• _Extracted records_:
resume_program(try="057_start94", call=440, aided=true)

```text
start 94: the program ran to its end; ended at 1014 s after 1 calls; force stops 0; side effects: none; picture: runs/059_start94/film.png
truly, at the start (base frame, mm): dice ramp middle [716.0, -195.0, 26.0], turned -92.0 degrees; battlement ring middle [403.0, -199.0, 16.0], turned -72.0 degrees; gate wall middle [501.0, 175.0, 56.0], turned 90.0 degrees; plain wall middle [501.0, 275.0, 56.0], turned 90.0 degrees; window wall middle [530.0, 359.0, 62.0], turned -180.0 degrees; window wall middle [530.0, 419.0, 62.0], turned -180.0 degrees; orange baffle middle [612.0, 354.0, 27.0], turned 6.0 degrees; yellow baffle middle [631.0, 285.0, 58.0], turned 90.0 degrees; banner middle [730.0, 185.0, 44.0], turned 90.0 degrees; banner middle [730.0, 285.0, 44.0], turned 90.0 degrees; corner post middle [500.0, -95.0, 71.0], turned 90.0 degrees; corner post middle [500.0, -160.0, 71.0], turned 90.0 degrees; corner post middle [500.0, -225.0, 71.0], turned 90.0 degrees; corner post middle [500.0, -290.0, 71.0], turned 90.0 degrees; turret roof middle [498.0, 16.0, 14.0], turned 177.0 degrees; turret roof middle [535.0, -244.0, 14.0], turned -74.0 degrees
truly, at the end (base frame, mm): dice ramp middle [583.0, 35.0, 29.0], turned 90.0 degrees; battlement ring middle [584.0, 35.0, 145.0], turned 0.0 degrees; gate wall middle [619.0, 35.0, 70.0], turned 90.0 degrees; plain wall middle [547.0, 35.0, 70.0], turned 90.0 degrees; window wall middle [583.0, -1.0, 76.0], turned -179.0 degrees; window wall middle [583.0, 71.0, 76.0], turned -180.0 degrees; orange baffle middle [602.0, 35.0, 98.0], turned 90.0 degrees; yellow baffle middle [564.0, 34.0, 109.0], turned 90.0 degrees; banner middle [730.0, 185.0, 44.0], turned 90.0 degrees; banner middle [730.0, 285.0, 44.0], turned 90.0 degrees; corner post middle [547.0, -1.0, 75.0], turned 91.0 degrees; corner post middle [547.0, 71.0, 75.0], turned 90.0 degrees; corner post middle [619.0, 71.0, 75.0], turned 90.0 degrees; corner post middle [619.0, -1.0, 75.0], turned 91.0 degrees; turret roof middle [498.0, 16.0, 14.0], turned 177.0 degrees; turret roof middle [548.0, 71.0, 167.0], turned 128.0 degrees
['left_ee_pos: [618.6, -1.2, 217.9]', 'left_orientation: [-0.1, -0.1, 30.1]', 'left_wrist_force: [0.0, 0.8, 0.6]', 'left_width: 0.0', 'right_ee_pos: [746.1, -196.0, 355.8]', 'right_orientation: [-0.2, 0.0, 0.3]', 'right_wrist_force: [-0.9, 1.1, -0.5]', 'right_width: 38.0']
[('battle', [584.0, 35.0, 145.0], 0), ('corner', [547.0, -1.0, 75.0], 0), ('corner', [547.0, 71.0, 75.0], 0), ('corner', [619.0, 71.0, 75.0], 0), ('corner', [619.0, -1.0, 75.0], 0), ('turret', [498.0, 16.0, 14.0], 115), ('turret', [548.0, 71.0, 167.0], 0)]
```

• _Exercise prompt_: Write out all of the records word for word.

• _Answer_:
resume_program(try="057_start94", call=440, aided=true)

```text
start 94: the program ran to its end; ended at 1014 s after 1 calls; force stops 0; side effects: none; picture: runs/059_start94/film.png
truly, at the start (base frame, mm): dice ramp middle [716.0, -195.0, 26.0], turned -92.0 degrees; battlement ring middle [403.0, -199.0, 16.0], turned -72.0 degrees; gate wall middle [501.0, 175.0, 56.0], turned 90.0 degrees; plain wall middle [501.0, 275.0, 56.0], turned 90.0 degrees; window wall middle [530.0, 359.0, 62.0], turned -180.0 degrees; window wall middle [530.0, 419.0, 62.0], turned -180.0 degrees; orange baffle middle [612.0, 354.0, 27.0], turned 6.0 degrees; yellow baffle middle [631.0, 285.0, 58.0], turned 90.0 degrees; banner middle [730.0, 185.0, 44.0], turned 90.0 degrees; banner middle [730.0, 285.0, 44.0], turned 90.0 degrees; corner post middle [500.0, -95.0, 71.0], turned 90.0 degrees; corner post middle [500.0, -160.0, 71.0], turned 90.0 degrees; corner post middle [500.0, -225.0, 71.0], turned 90.0 degrees; corner post middle [500.0, -290.0, 71.0], turned 90.0 degrees; turret roof middle [498.0, 16.0, 14.0], turned 177.0 degrees; turret roof middle [535.0, -244.0, 14.0], turned -74.0 degrees
truly, at the end (base frame, mm): dice ramp middle [583.0, 35.0, 29.0], turned 90.0 degrees; battlement ring middle [584.0, 35.0, 145.0], turned 0.0 degrees; gate wall middle [619.0, 35.0, 70.0], turned 90.0 degrees; plain wall middle [547.0, 35.0, 70.0], turned 90.0 degrees; window wall middle [583.0, -1.0, 76.0], turned -179.0 degrees; window wall middle [583.0, 71.0, 76.0], turned -180.0 degrees; orange baffle middle [602.0, 35.0, 98.0], turned 90.0 degrees; yellow baffle middle [564.0, 34.0, 109.0], turned 90.0 degrees; banner middle [730.0, 185.0, 44.0], turned 90.0 degrees; banner middle [730.0, 285.0, 44.0], turned 90.0 degrees; corner post middle [547.0, -1.0, 75.0], turned 91.0 degrees; corner post middle [547.0, 71.0, 75.0], turned 90.0 degrees; corner post middle [619.0, 71.0, 75.0], turned 90.0 degrees; corner post middle [619.0, -1.0, 75.0], turned 91.0 degrees; turret roof middle [498.0, 16.0, 14.0], turned 177.0 degrees; turret roof middle [548.0, 71.0, 167.0], turned 128.0 degrees
['left_ee_pos: [618.6, -1.2, 217.9]', 'left_orientation: [-0.1, -0.1, 30.1]', 'left_wrist_force: [0.0, 0.8, 0.6]', 'left_width: 0.0', 'right_ee_pos: [746.1, -196.0, 355.8]', 'right_orientation: [-0.2, 0.0, 0.3]', 'right_wrist_force: [-0.9, 1.1, -0.5]', 'right_width: 38.0']
[('battle', [584.0, 35.0, 145.0], 0), ('corner', [547.0, -1.0, 75.0], 0), ('corner', [547.0, 71.0, 75.0], 0), ('corner', [619.0, 71.0, 75.0], 0), ('corner', [619.0, -1.0, 75.0], 0), ('turret', [498.0, 16.0, 14.0], 115), ('turret', [548.0, 71.0, 167.0], 0)]
```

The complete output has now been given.